All of my sites are run on some kind of underlying application, be it 3rd party or custom written, and all of them require upgrades and maintenance to keep them running efficiently, and to make sure they aren’t venerable to attacks or hacks.

Spending this time is fine, as long as there’s a benefit, if you have all these sites out there that don’t have any traffic and you’re spending time upgrading them then you’re only taking time away that’s better spent serving other sites – you could be spending an extra hour a day promoting your more profitable sites while your screwing around with un-required maintenance.

Really look at all the sites your running and have a good think about what’s up there of value to you, and what’s just a waste of time and resources, kill them and maximize the time you spend to make your main sites more profitable.

A morning of house cleaning… well, server cleaning

March 31st, 2008

Having everything organised is important to me, and it should be for almost everyone. There’s nothing worse than having a server die, or system crash and not knowing what’s affected, not having a backup and not knowing what has to be restored.

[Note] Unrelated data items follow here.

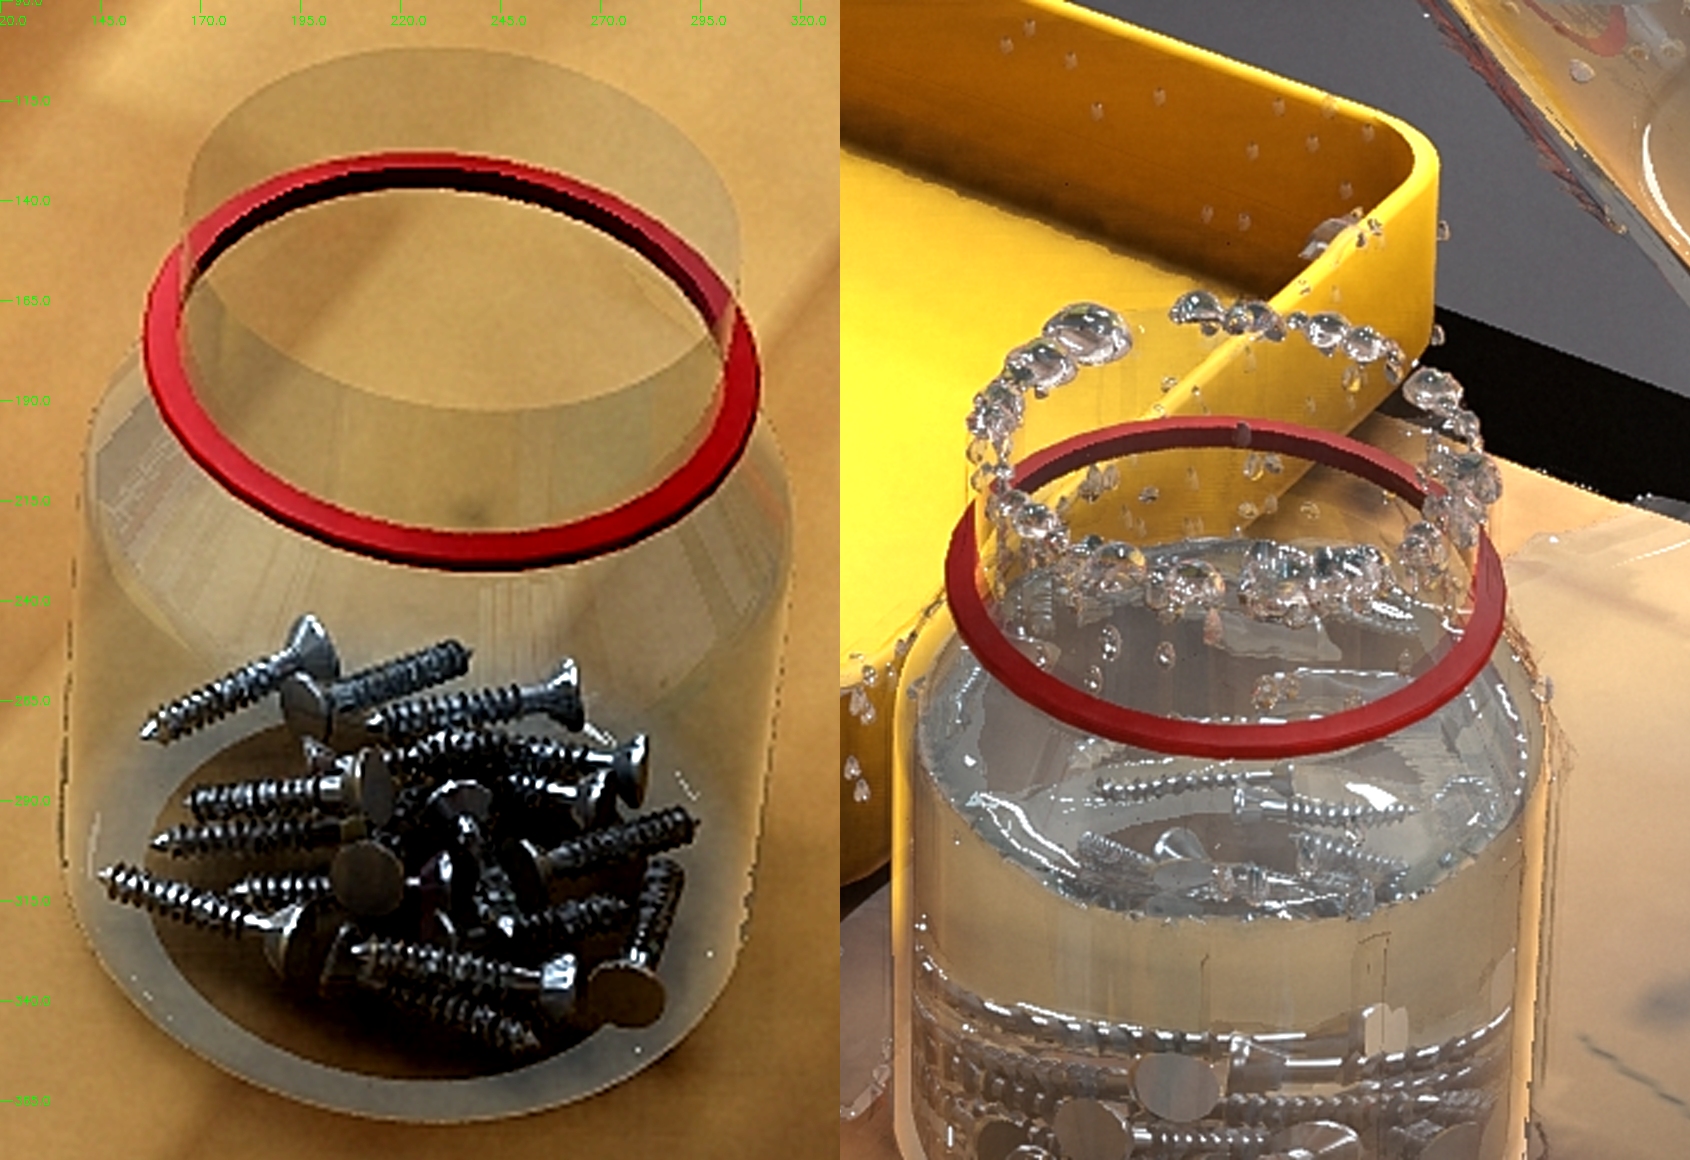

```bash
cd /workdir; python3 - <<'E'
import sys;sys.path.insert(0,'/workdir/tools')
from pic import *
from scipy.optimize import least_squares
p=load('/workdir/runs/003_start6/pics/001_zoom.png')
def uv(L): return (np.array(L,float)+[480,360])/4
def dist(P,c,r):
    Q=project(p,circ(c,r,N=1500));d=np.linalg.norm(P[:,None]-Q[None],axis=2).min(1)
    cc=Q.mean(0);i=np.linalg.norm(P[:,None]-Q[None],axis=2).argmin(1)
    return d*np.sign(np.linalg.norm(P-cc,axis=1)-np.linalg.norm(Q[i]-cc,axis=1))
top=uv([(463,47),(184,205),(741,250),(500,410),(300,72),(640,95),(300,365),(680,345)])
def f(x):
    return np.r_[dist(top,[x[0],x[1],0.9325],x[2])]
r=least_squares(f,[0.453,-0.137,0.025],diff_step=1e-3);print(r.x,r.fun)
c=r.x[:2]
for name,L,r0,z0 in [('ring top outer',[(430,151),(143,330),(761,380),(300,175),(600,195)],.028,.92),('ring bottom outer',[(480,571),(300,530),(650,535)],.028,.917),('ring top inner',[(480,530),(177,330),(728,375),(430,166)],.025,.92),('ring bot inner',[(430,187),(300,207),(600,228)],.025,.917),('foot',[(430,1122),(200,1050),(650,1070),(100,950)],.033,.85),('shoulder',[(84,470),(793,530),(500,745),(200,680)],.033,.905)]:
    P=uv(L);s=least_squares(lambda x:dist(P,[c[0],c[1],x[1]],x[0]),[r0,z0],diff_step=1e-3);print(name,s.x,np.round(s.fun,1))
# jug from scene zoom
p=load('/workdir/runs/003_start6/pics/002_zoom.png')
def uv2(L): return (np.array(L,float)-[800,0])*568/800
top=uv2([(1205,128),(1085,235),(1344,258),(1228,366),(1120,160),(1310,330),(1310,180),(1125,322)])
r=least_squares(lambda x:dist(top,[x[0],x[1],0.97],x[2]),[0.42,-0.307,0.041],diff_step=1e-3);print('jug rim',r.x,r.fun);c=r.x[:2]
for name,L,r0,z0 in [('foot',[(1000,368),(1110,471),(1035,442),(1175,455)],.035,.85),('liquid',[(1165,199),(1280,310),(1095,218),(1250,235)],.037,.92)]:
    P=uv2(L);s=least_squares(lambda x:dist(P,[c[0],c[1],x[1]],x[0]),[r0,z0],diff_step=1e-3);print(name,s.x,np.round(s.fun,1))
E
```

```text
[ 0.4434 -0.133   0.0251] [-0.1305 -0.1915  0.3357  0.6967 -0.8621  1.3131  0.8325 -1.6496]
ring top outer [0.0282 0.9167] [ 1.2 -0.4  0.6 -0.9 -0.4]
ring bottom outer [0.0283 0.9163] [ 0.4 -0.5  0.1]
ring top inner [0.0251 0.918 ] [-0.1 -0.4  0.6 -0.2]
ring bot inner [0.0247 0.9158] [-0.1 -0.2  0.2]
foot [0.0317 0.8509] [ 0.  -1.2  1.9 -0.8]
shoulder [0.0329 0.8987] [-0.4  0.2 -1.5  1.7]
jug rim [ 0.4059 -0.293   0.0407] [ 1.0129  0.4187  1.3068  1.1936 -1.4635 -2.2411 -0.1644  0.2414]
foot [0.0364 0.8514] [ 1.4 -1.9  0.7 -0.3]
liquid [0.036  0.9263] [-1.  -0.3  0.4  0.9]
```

Aside from a system restore point of view, it’s important in case a server becomes hacked or heavily loaded; it’s good to have your heavily loaded sites on servers that can handle the traffic, or at least have a location for them to move to in a short period of time if one of your sites does become busy.

I’ve spend the first 4hrs of this morning moving sites off 2 of my old dedicated servers and into new virtual server environments. My new virtual servers won’t have hardware failures and won’t need hardware upgrades, additional resources are 1 click scalable and the hardware is spread across multiple servers.

Another part of organisation I like to do with my servers is to remove any sites that are unused, or dead, I like to prune old sites off my servers, rather than letting them linger around for no real reason, I either sell or just delete and let the domain drop.

The fewer sites floating around on my servers the more focus I have on the sites that are actually worth spending time on, rather than having to maintain sites that are a waste of time.

I have a few hundred domains, but actual sites that are operational are around 40. I have designs and systems for close to 100 domains, but I don’t have the time to maintain or market the rest of them, the designs are sitting on our local server for the day when some of the current batch that are operational are shut down or sold off.

I talk about this because my friend just had server die with about 40 sites on it, took him over a week to restore all the sites on a new server, mostly because of bad backups and not knowing what was actually on that server. It was all a bit of a mess, but at least now he’s running on a dedicated virtual server that shouldn’t die anytime soon.